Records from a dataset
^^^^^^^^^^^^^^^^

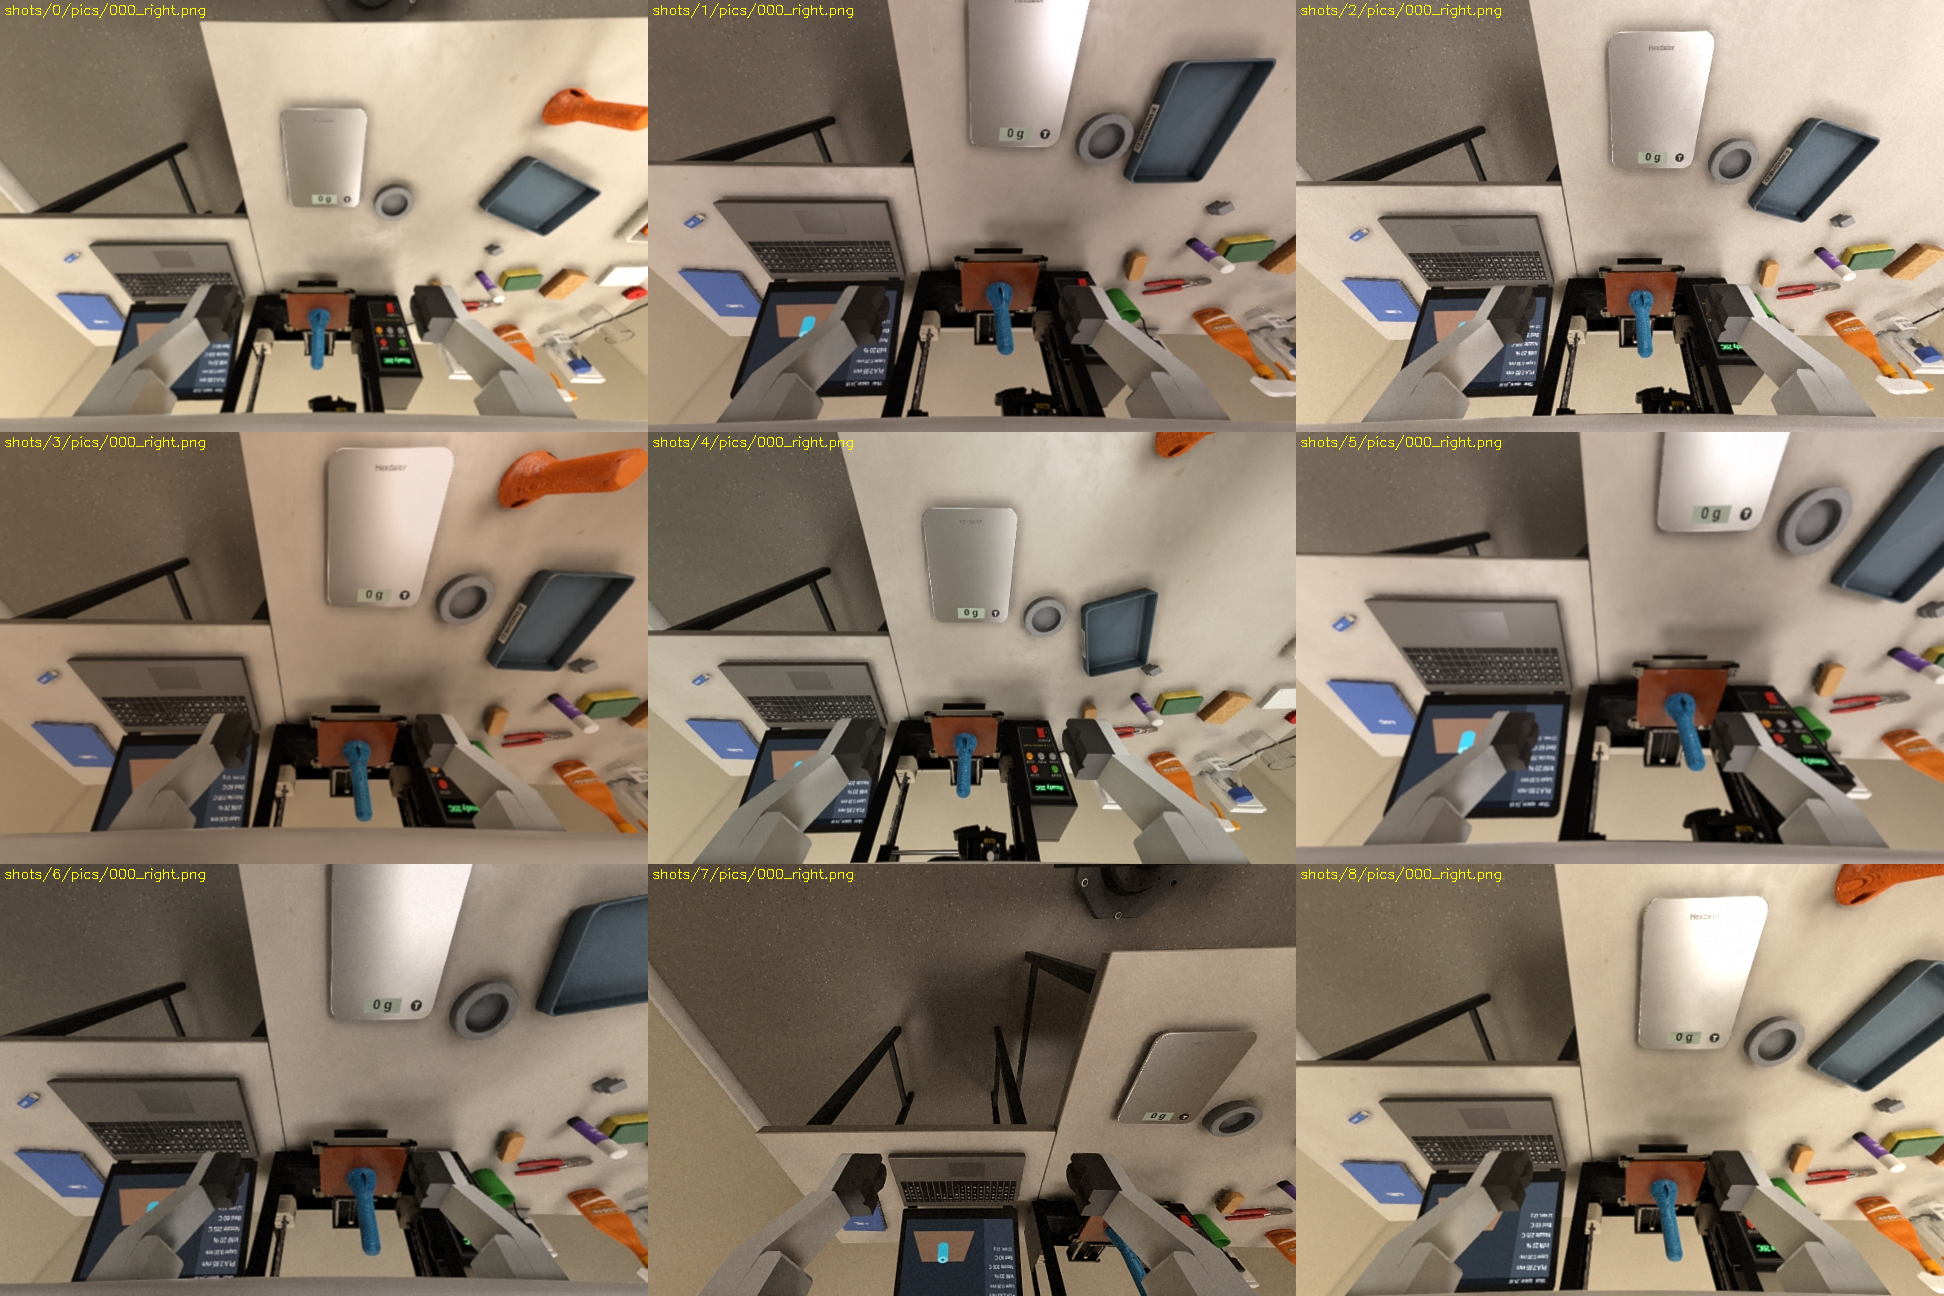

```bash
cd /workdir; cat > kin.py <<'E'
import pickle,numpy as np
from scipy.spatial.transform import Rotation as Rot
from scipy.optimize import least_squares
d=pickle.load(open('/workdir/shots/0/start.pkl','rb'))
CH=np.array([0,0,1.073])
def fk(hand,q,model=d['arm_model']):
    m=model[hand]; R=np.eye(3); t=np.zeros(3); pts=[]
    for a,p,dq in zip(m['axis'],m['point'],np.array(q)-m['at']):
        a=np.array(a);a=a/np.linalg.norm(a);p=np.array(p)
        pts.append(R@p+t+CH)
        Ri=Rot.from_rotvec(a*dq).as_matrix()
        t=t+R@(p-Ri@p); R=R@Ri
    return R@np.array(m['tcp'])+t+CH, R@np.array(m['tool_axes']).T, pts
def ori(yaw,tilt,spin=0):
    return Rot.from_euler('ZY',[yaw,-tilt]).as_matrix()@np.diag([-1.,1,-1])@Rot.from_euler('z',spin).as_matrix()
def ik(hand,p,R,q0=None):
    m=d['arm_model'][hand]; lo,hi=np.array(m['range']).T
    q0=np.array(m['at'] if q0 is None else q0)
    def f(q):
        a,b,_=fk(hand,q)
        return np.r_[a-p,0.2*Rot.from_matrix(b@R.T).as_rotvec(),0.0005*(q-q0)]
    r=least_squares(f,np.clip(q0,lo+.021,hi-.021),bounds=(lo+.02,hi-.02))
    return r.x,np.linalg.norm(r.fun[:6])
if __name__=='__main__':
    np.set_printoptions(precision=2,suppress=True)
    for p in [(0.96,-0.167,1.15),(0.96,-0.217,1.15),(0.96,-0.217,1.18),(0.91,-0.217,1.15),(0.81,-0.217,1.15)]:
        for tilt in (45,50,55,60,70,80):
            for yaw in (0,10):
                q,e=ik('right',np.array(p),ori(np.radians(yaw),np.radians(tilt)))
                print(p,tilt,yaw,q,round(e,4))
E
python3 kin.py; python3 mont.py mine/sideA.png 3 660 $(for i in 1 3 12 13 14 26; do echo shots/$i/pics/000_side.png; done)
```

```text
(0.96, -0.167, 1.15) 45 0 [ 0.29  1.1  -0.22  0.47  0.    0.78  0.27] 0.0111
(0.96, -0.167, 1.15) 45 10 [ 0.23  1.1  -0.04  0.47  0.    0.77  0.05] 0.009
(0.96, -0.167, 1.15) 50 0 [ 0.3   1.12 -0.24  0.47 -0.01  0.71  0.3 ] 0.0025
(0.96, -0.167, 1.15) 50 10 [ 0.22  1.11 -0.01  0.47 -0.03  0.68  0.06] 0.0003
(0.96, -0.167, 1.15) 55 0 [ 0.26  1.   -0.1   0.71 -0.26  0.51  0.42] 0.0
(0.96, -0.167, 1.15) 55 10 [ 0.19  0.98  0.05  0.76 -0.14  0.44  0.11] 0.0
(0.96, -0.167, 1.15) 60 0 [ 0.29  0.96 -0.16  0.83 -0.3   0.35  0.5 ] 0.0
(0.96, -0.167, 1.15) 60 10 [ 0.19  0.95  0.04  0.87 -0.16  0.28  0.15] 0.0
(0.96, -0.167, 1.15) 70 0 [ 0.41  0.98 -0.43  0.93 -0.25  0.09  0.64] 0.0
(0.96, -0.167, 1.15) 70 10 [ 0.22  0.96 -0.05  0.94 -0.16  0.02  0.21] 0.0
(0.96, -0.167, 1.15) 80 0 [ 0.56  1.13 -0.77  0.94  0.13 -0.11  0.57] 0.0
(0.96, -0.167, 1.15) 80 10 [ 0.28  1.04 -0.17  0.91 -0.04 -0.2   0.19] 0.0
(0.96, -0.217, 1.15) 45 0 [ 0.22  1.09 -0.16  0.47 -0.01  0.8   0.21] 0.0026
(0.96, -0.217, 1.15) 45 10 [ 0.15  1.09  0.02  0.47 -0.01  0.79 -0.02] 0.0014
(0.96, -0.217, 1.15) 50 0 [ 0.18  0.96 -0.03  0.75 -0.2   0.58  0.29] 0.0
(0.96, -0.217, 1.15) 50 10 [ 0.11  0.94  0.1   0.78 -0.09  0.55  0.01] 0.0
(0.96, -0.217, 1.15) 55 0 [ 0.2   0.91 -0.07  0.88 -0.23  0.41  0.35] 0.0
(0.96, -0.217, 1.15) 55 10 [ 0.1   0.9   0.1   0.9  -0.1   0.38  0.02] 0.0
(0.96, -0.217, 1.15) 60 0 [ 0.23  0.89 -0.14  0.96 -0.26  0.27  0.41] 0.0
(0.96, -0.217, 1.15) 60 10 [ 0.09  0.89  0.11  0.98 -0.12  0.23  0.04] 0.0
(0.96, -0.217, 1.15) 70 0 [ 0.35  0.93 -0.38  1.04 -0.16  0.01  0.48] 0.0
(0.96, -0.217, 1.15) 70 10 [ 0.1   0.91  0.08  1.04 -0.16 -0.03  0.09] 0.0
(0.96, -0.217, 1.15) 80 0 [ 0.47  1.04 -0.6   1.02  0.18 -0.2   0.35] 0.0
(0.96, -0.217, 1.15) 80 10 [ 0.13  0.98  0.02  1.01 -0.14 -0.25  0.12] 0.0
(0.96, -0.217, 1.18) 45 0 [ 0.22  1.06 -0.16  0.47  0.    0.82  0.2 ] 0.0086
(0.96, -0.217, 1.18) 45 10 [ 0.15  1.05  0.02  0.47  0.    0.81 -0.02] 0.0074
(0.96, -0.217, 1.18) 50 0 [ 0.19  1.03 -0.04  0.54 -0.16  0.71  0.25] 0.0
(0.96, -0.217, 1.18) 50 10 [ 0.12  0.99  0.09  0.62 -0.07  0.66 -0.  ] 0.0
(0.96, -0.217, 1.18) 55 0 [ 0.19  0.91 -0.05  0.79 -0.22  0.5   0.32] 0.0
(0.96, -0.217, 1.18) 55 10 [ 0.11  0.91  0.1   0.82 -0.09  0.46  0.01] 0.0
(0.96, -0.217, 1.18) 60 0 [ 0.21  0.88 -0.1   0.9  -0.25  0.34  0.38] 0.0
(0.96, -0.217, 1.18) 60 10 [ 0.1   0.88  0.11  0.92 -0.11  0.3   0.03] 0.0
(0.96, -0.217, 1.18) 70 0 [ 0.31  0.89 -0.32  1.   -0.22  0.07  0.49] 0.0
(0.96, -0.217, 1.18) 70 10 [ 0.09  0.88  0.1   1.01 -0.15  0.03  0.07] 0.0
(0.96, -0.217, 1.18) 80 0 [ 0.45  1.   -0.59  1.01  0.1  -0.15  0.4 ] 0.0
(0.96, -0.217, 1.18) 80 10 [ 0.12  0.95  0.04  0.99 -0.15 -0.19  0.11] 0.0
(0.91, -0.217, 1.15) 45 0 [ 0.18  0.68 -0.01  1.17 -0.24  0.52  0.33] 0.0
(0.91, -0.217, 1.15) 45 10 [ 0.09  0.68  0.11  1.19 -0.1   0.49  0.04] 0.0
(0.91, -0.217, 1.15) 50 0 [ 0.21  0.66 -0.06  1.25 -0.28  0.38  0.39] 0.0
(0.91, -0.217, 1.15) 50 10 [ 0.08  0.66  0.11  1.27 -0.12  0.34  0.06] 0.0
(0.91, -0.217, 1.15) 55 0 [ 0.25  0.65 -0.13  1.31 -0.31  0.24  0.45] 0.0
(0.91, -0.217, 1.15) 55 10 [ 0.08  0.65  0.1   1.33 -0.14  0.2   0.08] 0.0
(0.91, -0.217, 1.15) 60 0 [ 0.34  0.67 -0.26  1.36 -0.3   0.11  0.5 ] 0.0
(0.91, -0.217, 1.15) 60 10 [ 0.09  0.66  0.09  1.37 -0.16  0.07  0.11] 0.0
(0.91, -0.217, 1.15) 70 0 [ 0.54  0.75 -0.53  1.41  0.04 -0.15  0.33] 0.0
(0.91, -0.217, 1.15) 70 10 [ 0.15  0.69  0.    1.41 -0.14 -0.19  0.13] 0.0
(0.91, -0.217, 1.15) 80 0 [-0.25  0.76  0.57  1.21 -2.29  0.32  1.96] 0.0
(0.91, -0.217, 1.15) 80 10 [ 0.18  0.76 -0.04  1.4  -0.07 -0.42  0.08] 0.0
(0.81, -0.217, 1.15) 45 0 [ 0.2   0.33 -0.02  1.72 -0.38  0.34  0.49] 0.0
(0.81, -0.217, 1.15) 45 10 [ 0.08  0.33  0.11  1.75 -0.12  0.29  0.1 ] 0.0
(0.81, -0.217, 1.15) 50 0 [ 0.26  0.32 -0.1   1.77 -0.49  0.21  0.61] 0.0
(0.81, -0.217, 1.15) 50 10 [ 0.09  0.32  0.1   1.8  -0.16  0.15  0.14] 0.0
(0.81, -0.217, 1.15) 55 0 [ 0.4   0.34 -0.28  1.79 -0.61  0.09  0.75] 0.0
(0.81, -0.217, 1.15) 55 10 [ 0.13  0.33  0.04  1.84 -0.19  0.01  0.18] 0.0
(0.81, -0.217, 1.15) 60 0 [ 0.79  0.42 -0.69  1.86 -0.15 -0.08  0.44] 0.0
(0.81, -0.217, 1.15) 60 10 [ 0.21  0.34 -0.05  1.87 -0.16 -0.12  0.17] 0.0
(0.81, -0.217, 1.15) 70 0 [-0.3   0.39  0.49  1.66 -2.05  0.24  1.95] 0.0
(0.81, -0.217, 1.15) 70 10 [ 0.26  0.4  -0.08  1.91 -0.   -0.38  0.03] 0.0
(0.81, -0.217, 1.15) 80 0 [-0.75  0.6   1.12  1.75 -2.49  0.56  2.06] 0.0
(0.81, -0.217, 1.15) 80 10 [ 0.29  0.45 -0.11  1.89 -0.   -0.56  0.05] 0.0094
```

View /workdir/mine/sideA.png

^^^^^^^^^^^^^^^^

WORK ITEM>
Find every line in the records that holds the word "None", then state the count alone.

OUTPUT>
2